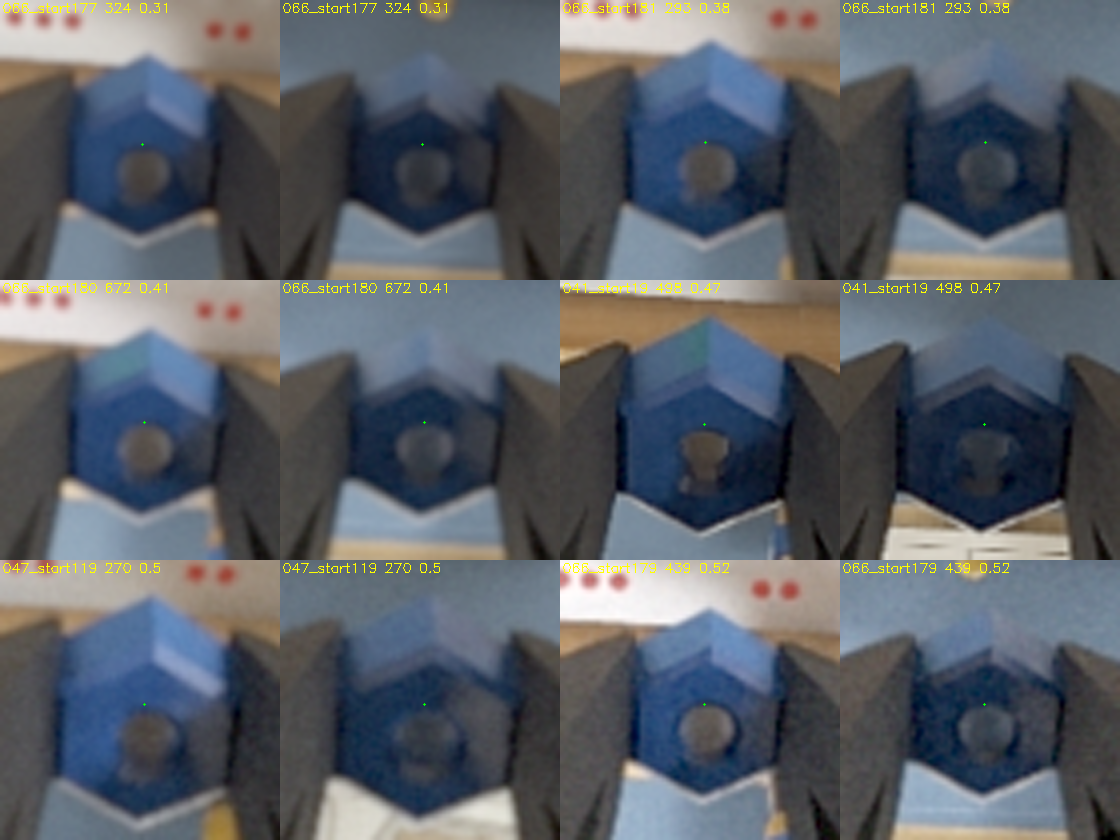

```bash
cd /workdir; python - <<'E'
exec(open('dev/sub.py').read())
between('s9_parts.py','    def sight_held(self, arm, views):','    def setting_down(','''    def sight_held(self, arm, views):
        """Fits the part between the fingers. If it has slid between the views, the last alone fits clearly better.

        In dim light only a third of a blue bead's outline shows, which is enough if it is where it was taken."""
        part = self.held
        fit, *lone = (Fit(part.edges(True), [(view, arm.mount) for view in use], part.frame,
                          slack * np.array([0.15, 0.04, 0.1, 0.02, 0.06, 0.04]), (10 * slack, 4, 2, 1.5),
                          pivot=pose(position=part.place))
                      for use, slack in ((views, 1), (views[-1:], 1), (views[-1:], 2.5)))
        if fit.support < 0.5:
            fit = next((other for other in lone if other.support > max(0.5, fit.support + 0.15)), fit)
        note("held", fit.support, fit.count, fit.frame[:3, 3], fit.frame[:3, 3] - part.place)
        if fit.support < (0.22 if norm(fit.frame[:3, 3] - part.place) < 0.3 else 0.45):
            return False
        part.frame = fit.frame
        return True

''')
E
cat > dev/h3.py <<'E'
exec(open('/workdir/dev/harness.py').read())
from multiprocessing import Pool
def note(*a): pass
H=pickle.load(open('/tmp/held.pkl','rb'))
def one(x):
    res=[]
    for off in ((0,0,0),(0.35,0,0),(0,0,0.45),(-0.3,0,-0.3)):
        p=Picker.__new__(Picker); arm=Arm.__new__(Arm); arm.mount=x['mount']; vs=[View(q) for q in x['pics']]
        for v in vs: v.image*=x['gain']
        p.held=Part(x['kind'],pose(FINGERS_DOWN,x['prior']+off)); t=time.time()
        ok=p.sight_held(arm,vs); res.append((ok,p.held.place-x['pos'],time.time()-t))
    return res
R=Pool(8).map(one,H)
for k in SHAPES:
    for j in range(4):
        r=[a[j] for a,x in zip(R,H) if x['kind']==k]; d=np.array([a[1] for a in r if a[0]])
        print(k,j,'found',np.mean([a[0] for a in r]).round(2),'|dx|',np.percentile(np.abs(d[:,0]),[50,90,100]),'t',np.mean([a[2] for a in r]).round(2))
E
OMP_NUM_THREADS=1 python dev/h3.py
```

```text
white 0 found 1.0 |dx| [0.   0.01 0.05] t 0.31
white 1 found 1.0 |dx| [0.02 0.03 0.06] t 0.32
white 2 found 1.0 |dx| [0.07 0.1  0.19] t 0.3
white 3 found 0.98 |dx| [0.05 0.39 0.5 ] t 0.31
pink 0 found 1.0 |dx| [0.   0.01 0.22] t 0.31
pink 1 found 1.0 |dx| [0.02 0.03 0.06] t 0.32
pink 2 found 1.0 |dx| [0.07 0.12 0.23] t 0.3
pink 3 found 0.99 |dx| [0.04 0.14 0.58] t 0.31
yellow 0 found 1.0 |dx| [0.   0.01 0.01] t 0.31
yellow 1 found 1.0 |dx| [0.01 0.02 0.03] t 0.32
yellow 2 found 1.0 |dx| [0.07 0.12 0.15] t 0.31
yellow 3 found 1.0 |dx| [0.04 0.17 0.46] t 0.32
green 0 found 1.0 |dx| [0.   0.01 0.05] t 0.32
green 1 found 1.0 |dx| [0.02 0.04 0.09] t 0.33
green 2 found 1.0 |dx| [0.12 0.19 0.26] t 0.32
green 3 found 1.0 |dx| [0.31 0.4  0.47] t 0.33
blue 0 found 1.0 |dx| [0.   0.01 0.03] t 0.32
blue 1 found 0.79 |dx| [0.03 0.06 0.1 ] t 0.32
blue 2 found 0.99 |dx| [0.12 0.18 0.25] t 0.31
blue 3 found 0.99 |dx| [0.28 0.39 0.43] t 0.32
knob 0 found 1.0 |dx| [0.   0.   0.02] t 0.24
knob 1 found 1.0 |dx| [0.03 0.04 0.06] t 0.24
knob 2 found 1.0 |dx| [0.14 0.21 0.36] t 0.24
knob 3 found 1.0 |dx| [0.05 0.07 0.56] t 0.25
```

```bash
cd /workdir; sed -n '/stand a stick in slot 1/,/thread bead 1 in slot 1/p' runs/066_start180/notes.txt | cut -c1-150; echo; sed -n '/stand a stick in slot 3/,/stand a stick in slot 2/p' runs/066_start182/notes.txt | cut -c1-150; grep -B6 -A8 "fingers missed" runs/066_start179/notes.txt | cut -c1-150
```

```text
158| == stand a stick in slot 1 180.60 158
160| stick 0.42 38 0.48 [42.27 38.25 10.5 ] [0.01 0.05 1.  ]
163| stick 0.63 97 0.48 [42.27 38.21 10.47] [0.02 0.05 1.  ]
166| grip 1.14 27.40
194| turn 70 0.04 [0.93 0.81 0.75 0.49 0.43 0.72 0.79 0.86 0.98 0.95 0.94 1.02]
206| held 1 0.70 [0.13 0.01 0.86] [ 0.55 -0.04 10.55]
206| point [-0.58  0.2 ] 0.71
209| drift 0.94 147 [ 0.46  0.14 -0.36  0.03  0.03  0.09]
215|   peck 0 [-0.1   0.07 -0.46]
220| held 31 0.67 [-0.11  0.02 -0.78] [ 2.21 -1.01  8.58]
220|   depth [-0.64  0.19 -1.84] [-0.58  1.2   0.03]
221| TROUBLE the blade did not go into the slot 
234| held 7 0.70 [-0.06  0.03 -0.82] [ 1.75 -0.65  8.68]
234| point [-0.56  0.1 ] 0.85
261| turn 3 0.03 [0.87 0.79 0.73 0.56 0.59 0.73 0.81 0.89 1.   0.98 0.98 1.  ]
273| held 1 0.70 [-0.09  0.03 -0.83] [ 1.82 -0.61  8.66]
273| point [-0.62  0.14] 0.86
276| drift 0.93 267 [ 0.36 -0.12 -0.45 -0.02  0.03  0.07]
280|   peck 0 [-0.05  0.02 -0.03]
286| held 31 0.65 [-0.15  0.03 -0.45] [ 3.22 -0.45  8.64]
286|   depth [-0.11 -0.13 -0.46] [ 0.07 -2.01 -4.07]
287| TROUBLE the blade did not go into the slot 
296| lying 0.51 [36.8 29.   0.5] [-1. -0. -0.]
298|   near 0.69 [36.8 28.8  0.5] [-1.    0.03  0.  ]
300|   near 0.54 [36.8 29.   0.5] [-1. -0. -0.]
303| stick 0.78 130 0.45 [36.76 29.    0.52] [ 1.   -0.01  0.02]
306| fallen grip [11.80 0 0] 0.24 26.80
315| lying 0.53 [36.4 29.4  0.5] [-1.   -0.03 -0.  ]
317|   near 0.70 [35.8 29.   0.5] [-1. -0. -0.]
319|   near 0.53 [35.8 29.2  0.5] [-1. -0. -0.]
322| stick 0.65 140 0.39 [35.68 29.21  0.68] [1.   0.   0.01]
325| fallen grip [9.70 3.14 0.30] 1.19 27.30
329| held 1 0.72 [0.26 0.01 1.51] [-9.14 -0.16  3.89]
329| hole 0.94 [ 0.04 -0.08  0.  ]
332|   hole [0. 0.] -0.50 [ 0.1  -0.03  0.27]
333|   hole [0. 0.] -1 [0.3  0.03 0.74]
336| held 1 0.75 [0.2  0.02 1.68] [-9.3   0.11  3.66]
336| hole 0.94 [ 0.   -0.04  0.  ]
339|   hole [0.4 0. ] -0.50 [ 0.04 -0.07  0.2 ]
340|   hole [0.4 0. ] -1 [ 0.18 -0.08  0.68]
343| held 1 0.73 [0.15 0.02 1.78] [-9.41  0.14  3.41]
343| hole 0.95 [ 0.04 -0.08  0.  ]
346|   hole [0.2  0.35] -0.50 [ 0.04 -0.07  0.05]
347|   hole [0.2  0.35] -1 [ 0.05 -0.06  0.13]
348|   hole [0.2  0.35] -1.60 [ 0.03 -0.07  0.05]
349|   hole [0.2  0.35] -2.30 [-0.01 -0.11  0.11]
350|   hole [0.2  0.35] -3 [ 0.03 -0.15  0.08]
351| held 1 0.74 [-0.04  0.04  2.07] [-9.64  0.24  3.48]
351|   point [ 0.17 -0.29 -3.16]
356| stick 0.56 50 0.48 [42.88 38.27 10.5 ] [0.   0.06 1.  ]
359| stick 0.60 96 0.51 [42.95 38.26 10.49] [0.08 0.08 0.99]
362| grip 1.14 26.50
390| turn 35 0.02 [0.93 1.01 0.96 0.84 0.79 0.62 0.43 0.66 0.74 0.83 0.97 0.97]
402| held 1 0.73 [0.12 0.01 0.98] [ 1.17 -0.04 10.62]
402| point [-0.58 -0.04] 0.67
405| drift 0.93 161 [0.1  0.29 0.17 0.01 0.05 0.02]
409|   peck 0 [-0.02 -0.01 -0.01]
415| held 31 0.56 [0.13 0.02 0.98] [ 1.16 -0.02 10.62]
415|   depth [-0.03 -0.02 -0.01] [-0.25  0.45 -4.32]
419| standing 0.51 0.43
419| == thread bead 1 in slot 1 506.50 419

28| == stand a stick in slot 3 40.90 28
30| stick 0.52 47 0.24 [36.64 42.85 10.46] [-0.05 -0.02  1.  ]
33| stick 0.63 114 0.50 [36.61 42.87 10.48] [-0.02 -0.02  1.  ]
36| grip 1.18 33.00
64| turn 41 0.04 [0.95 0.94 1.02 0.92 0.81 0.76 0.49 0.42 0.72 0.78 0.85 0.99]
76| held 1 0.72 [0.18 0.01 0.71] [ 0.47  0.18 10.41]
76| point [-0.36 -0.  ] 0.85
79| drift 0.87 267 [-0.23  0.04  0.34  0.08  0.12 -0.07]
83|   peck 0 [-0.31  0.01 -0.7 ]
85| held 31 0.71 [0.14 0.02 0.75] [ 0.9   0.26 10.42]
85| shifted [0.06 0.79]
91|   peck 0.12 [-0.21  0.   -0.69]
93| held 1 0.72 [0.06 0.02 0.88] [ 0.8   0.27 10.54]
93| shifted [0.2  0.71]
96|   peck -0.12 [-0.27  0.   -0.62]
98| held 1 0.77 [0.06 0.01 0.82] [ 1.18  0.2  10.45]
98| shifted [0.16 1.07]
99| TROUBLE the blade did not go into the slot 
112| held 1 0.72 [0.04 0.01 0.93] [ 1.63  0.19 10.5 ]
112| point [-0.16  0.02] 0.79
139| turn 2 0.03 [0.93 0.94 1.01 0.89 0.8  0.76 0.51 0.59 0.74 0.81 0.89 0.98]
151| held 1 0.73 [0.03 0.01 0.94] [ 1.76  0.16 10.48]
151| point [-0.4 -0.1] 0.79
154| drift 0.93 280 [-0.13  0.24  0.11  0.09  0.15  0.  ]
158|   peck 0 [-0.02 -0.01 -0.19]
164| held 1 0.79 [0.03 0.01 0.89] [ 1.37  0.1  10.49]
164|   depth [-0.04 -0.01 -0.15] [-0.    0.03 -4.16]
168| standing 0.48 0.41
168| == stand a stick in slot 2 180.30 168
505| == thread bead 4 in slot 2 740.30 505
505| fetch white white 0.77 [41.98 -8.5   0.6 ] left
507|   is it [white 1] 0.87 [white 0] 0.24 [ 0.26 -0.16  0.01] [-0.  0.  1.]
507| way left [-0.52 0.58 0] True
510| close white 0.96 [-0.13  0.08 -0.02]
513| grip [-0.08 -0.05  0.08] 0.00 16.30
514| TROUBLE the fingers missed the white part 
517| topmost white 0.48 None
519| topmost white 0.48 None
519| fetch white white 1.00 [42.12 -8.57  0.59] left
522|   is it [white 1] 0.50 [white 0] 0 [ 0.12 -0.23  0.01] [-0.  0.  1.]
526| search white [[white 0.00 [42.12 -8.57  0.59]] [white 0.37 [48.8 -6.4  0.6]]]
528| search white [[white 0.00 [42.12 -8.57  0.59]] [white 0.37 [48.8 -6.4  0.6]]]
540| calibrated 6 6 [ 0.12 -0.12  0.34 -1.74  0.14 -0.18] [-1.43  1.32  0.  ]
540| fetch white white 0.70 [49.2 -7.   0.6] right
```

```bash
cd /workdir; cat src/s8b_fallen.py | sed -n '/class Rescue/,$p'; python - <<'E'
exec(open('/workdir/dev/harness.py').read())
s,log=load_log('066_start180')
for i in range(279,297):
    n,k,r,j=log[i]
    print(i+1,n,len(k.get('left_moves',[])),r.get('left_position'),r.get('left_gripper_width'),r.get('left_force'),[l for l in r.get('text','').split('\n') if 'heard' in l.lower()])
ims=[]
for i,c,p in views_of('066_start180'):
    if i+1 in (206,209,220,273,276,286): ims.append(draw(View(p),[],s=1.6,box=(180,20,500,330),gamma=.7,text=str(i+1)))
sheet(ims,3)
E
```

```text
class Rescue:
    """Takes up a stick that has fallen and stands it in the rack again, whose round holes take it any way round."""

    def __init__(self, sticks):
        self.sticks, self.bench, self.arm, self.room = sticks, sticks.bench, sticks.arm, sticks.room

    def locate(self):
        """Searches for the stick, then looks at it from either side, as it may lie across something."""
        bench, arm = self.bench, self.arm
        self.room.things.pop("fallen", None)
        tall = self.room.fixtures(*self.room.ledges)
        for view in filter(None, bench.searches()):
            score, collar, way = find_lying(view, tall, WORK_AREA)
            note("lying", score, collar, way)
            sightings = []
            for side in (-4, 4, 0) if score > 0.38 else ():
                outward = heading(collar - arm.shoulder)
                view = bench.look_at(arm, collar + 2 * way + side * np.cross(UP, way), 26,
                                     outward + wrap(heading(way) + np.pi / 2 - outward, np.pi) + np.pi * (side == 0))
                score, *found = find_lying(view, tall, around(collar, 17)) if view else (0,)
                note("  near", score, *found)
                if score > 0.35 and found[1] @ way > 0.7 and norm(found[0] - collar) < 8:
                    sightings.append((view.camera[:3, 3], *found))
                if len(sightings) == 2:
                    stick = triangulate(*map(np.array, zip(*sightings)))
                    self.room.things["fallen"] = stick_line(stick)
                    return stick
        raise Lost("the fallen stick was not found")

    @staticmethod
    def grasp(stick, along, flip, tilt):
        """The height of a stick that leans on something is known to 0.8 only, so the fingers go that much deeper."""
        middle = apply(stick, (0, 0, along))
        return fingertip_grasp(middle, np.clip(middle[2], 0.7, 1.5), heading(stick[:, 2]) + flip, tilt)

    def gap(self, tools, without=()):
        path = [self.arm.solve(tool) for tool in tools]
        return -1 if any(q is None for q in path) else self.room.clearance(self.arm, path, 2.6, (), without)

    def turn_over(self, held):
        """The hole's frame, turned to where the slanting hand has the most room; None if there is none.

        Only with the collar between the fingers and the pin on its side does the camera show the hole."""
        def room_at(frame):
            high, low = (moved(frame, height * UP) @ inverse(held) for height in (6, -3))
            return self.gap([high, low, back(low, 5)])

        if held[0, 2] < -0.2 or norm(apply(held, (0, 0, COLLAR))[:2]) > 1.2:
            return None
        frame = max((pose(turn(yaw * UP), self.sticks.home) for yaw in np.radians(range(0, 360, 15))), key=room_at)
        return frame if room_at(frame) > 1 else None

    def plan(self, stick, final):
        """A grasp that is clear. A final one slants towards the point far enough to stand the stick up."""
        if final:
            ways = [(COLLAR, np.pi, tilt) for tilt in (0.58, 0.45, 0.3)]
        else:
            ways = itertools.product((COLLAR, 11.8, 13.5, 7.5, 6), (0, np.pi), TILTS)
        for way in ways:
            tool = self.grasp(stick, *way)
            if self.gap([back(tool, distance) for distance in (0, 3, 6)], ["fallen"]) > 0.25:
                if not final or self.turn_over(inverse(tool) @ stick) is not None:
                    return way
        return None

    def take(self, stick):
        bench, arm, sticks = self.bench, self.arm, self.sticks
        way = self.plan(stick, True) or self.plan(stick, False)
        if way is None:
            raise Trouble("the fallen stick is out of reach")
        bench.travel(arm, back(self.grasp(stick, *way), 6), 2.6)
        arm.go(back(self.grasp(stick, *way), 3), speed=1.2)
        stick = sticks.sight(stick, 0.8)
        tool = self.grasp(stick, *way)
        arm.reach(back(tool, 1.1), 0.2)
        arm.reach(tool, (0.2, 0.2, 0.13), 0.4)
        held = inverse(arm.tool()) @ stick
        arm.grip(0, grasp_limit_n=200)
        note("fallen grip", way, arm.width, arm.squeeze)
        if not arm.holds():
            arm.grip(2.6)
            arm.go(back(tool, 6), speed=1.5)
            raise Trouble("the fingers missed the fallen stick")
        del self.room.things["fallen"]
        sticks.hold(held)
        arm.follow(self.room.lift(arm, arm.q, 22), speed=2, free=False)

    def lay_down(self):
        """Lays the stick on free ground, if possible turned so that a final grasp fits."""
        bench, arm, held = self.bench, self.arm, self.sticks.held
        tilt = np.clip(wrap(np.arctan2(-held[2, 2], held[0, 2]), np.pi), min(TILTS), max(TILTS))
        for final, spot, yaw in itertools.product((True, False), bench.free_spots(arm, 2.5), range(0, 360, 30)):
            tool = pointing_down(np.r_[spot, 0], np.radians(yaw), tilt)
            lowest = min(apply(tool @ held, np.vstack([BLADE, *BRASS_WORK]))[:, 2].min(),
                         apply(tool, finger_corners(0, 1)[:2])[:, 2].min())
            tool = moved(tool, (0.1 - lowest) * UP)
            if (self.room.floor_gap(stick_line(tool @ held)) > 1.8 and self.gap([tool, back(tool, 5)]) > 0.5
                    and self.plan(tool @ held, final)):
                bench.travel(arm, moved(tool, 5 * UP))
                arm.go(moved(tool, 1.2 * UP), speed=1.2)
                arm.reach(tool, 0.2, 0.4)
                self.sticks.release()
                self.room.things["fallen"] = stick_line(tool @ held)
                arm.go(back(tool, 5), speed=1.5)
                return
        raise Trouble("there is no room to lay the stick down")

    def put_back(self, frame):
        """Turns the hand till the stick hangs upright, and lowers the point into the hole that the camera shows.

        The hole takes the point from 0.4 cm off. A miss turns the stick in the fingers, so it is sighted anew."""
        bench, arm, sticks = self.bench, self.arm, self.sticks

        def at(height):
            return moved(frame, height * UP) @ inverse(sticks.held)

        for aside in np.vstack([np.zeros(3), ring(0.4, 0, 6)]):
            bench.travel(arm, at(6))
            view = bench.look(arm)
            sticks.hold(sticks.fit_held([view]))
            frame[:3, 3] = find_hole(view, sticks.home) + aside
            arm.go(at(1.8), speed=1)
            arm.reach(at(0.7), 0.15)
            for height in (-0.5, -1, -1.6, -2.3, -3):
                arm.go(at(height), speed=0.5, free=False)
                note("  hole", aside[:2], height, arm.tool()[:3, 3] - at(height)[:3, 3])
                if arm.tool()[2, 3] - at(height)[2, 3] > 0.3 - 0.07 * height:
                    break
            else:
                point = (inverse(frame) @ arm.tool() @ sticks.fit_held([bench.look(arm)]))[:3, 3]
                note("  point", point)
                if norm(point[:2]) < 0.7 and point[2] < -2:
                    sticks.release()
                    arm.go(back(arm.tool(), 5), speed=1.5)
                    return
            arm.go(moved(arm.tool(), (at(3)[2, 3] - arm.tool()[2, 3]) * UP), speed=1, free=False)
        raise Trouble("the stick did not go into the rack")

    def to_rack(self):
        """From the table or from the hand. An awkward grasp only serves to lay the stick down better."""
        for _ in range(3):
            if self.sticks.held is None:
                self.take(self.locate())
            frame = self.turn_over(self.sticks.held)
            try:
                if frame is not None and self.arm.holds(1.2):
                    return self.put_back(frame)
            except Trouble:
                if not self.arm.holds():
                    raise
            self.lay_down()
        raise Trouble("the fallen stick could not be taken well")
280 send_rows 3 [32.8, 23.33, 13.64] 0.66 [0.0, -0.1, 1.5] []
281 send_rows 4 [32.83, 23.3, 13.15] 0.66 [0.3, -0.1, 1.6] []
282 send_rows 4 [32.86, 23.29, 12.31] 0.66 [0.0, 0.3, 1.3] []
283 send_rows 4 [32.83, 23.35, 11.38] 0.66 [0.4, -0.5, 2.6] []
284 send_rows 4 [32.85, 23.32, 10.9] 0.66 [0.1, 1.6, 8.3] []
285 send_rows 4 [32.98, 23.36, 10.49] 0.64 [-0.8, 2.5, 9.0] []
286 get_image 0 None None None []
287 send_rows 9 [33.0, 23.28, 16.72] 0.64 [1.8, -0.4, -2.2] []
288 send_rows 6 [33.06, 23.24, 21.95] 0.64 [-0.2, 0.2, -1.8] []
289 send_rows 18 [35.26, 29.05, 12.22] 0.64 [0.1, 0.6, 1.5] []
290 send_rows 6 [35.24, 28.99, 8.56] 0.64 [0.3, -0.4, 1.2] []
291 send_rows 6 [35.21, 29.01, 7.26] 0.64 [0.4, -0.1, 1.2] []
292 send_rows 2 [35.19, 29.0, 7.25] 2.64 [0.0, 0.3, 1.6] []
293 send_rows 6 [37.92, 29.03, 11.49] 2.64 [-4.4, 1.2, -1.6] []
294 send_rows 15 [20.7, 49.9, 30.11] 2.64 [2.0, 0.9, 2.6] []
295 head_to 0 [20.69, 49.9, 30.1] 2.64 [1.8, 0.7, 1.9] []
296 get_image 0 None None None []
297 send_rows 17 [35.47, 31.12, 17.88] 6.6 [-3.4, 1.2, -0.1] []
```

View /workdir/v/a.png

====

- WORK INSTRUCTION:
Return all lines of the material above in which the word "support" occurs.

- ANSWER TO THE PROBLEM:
        if fit.support < 0.5:
            fit = next((other for other in lone if other.support > max(0.5, fit.support + 0.15)), fit)
        note("held", fit.support, fit.count, fit.frame[:3, 3], fit.frame[:3, 3] - part.place)
        if fit.support < (0.22 if norm(fit.frame[:3, 3] - part.place) < 0.3 else 0.45):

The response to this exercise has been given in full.